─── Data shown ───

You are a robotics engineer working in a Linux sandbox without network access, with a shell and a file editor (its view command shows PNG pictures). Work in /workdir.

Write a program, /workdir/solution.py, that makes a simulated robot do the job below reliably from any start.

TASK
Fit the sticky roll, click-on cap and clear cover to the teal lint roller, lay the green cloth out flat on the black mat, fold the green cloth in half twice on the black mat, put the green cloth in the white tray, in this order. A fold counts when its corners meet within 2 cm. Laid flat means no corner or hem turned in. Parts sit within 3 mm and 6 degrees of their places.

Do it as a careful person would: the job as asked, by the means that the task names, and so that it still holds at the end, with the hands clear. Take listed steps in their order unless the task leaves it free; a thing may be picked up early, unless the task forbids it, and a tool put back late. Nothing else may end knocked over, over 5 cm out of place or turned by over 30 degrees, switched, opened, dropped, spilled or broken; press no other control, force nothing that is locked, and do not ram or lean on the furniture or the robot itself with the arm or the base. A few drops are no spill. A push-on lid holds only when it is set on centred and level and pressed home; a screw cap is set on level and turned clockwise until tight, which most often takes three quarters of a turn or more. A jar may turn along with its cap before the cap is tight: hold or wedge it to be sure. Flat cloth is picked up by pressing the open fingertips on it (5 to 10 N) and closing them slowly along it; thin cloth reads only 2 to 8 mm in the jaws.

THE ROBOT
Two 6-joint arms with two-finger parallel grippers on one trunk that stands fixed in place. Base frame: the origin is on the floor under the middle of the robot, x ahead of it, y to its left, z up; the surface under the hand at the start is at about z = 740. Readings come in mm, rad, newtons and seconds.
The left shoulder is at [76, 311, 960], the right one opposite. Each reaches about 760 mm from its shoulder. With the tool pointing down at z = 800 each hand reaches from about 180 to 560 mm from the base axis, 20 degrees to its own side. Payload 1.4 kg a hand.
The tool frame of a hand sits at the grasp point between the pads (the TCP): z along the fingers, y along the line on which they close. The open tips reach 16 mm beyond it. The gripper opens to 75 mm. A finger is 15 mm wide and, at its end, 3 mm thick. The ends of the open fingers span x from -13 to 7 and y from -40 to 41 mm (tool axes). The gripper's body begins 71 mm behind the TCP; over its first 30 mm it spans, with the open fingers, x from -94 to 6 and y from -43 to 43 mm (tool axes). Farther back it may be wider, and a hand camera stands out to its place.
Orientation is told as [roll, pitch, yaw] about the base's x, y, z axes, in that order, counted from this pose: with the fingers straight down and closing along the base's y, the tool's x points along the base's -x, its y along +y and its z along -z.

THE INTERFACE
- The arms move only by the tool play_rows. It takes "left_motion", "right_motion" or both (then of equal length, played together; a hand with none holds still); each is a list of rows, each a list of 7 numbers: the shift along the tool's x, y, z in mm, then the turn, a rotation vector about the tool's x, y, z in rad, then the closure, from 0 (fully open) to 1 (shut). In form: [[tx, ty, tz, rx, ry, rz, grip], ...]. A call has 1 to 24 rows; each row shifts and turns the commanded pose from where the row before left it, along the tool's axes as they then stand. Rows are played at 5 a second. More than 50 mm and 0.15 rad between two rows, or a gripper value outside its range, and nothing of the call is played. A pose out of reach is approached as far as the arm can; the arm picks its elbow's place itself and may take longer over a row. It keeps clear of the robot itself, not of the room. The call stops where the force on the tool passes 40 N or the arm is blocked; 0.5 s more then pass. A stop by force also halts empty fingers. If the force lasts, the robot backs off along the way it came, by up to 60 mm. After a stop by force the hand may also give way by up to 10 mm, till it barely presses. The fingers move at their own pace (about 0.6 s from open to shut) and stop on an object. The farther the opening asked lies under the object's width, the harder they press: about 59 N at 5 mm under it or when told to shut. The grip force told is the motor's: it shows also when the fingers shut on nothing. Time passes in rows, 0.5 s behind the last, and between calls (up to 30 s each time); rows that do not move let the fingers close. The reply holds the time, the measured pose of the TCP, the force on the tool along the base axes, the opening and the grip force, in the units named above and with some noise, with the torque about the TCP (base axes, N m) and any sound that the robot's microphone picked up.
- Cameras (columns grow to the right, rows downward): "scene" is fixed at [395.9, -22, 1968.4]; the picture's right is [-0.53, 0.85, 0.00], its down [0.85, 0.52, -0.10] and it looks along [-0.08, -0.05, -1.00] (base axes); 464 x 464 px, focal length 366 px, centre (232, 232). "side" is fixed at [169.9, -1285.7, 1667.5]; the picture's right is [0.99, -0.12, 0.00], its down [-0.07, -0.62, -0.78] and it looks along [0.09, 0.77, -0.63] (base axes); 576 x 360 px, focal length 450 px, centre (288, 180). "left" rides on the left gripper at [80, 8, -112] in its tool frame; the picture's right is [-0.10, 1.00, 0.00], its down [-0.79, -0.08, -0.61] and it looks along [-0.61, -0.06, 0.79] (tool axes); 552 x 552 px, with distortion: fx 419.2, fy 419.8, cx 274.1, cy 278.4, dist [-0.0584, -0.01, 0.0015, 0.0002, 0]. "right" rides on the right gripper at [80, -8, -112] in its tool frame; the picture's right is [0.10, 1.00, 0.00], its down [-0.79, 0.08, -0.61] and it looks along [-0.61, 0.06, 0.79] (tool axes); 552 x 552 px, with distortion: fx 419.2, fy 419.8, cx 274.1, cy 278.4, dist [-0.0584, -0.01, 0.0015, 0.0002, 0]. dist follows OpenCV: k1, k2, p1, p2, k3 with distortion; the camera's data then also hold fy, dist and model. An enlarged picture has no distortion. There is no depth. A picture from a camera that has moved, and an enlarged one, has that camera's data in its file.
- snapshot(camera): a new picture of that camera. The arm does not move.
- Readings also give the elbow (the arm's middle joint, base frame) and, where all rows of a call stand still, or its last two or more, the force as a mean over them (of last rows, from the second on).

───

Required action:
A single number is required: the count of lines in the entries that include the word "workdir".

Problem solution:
2